Wickremesinghe’s government is preparing a national policy roadmap for the next 25 years that aims to cut public debt and turn the country into a competitive export economy. Wickremesinghe has stressed that Sri Lanka needs long-term solutions and a strong foundation to stop a recurrence of economic crises.
Two weeks ago, he said the hardships had eased somewhat with reduced power cuts, fertilizers being brought in for cultivation and cooking gas distribution improving.
But many people complain that price hikes of most essential items are unbearable.
Prices of most essentials have tripled in recent months and most people are struggling to pay for basic needs. About 70 per cent of Sri Lankan households surveyed by UNICEF in May reported cutting back on food consumption. Many families rely on government rice handouts and charitable donations.
Separately Thursday, police fired tear gas and used water canons to disperse university students who were walking in a protest march in the capital Colombo, demanding that Wickremesinghe resign. Local television channels showed police arresting some of the protesters.
Protestors accused Wickremesinghe of being a surrogate of Rajapaksa and trying to suppress the rights of the people to protest.

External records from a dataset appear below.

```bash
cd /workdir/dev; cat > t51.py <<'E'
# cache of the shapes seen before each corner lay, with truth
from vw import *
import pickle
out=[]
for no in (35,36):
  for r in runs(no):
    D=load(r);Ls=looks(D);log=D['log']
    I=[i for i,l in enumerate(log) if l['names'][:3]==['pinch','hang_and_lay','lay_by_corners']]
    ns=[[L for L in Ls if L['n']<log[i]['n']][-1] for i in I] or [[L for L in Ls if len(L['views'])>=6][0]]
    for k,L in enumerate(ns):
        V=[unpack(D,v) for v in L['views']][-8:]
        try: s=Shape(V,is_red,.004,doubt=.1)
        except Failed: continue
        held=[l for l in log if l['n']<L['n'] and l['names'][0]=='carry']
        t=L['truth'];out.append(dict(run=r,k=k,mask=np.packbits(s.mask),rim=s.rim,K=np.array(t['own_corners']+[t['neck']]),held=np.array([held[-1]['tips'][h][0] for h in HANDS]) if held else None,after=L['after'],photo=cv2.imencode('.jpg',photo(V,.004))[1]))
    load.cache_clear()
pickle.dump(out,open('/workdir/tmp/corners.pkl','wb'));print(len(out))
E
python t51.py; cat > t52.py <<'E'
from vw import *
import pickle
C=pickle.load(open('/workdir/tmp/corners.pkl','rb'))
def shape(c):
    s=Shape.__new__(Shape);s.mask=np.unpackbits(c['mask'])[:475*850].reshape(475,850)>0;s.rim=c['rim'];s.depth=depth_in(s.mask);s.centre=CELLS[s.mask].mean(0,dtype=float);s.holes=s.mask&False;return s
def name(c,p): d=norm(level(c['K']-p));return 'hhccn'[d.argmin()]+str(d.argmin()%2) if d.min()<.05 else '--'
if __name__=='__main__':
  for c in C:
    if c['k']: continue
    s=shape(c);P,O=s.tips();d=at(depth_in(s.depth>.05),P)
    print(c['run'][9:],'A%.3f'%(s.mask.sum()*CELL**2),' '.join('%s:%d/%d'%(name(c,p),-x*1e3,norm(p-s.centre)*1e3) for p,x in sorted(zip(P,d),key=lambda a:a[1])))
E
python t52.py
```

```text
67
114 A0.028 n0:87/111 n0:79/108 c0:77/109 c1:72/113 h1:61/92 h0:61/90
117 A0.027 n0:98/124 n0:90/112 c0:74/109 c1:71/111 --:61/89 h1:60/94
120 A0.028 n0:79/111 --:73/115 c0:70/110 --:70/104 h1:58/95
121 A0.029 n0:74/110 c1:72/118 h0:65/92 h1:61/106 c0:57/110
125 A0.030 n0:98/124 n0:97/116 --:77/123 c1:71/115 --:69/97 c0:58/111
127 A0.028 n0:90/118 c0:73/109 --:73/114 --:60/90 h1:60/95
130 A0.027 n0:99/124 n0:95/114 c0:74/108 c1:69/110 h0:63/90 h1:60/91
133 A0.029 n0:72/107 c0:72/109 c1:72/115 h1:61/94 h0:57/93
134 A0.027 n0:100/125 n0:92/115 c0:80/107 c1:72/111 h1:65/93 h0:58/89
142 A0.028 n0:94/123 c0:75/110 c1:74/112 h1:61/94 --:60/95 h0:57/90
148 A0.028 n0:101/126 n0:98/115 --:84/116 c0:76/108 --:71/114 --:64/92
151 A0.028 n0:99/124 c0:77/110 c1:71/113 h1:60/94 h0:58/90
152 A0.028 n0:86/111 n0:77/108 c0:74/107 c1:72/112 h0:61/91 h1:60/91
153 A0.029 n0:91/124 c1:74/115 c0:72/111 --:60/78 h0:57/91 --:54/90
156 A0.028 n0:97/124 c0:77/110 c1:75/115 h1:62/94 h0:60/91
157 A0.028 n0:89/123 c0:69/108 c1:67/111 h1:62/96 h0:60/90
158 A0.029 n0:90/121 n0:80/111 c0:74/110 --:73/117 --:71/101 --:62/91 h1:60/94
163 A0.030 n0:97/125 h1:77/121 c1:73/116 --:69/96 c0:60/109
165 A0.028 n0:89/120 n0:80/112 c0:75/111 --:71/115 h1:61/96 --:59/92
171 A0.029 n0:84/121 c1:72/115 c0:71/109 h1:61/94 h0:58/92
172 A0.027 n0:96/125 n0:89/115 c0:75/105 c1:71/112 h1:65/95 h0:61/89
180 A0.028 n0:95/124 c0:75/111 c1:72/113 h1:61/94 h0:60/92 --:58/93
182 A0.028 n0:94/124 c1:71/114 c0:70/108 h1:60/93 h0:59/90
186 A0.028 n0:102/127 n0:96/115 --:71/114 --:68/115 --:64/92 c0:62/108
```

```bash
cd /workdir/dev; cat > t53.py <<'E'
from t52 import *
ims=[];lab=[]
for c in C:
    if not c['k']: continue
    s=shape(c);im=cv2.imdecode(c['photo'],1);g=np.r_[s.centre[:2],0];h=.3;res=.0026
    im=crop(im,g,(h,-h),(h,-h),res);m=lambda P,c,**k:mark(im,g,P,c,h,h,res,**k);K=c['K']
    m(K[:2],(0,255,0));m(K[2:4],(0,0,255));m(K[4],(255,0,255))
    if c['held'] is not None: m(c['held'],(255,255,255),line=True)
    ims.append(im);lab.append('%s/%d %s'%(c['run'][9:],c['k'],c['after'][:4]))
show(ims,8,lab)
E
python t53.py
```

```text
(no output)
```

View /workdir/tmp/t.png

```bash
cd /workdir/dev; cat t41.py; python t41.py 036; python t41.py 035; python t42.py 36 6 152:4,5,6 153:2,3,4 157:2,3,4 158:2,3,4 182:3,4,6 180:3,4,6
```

They paraded along the main roads in the Colombo, shouting slogans and displaying banners that read “Go Ranil Go, get lost with ALL Rajapaksas,” “Stop Suppression and “Release all the arrested protestors.”
Since his election, Wickremesinghe has authorized the military and police to violently dismantle protest camps in Colombo and arrest those they identified to have trespassed in the president’s official residence and other state buildings.
Rights groups have accused Sri Lanka’s government of using emergency laws to harass and arbitrarily detain protesters who are seeking political reform and accountability.
However, Wickremesinghe has said that although the protests started peacefully, groups with political interests took over later and became violent, citing the burning of dozens of ruling party politicians’ homes in May.